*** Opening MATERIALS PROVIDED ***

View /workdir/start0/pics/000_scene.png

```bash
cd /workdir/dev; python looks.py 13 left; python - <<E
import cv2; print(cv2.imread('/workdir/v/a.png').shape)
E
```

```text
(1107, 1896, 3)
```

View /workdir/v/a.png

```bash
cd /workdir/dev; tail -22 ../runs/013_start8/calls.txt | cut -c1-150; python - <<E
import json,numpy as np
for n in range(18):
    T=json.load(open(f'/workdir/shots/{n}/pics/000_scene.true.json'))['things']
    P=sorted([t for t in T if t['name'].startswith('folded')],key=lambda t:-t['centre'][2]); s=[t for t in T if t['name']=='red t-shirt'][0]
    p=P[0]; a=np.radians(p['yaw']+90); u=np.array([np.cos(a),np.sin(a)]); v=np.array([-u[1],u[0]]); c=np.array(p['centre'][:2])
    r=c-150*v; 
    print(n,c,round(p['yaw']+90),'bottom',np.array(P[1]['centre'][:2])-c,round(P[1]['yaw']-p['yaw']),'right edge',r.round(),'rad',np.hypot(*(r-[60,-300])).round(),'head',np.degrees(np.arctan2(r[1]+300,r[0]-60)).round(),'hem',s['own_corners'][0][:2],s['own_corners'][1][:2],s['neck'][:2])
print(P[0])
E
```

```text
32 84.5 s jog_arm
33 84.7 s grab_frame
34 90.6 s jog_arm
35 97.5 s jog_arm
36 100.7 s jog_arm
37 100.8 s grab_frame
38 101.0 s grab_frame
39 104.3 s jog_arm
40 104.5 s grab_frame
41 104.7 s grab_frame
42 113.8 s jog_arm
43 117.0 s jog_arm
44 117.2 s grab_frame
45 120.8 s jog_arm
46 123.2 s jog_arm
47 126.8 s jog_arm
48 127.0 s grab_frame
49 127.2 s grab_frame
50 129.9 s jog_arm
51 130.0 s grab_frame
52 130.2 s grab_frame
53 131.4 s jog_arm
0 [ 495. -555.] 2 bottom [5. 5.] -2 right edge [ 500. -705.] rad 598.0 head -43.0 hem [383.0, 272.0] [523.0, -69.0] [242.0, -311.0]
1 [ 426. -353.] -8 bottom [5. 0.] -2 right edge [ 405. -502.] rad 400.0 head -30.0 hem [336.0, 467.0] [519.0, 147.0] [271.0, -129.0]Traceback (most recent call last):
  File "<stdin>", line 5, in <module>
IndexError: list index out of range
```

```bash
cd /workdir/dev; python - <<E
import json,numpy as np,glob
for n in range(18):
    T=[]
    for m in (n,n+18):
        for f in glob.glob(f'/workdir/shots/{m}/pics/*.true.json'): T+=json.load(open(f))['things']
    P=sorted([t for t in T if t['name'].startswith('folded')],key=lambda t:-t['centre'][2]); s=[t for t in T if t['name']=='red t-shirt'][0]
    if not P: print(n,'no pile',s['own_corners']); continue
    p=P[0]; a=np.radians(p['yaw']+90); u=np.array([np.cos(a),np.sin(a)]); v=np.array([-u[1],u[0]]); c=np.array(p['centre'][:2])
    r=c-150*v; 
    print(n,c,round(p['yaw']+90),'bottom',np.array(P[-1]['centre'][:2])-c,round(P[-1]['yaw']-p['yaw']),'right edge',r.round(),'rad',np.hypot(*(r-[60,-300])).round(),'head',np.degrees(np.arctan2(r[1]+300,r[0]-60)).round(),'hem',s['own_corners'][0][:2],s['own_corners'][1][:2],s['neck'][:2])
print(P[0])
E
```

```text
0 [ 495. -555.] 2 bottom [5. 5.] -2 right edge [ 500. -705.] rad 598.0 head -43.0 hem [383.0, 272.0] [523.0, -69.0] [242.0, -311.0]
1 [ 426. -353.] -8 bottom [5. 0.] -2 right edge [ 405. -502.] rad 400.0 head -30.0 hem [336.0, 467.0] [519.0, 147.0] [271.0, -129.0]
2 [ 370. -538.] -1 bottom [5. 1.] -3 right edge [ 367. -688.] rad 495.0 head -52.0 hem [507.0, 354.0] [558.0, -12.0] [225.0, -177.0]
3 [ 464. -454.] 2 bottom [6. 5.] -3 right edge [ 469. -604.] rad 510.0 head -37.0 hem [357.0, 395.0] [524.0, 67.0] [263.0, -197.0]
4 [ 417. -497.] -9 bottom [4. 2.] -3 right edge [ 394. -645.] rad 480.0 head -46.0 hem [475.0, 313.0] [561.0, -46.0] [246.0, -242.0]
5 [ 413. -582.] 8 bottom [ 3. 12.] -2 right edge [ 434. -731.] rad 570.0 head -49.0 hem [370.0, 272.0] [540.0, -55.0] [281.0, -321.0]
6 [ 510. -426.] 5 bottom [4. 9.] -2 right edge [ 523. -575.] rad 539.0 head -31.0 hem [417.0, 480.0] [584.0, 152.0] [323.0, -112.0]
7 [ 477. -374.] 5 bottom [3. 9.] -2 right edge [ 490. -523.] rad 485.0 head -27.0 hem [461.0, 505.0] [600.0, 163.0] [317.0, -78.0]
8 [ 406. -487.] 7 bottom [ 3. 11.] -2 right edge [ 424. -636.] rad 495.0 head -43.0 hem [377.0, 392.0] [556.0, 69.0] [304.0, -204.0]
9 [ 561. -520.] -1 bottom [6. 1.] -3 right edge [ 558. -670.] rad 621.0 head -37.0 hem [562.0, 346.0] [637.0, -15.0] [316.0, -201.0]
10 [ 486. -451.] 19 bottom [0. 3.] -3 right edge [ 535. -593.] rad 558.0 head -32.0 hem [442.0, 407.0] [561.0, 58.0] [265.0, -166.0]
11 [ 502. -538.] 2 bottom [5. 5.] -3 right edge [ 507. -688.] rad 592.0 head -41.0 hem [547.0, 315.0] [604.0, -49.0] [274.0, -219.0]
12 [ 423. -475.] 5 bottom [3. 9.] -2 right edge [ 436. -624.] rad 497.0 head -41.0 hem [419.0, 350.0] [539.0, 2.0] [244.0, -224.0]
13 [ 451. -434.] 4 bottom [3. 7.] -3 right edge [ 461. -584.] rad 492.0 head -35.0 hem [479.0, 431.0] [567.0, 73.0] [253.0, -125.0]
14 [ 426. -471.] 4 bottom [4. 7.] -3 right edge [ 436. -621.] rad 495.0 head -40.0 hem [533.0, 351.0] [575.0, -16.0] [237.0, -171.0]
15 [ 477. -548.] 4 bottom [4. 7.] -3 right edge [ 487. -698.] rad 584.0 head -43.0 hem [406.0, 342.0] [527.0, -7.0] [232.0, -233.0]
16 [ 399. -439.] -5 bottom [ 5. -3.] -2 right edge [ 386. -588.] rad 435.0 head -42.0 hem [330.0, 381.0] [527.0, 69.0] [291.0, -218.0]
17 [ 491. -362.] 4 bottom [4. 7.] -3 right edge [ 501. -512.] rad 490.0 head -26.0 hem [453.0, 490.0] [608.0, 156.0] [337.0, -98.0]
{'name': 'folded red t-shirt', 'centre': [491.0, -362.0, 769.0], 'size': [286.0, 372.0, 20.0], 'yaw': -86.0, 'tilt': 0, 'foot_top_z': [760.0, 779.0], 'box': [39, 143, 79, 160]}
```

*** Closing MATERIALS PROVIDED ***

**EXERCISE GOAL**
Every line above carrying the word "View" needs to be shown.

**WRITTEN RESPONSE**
View /workdir/start0/pics/000_scene.png
View /workdir/v/a.png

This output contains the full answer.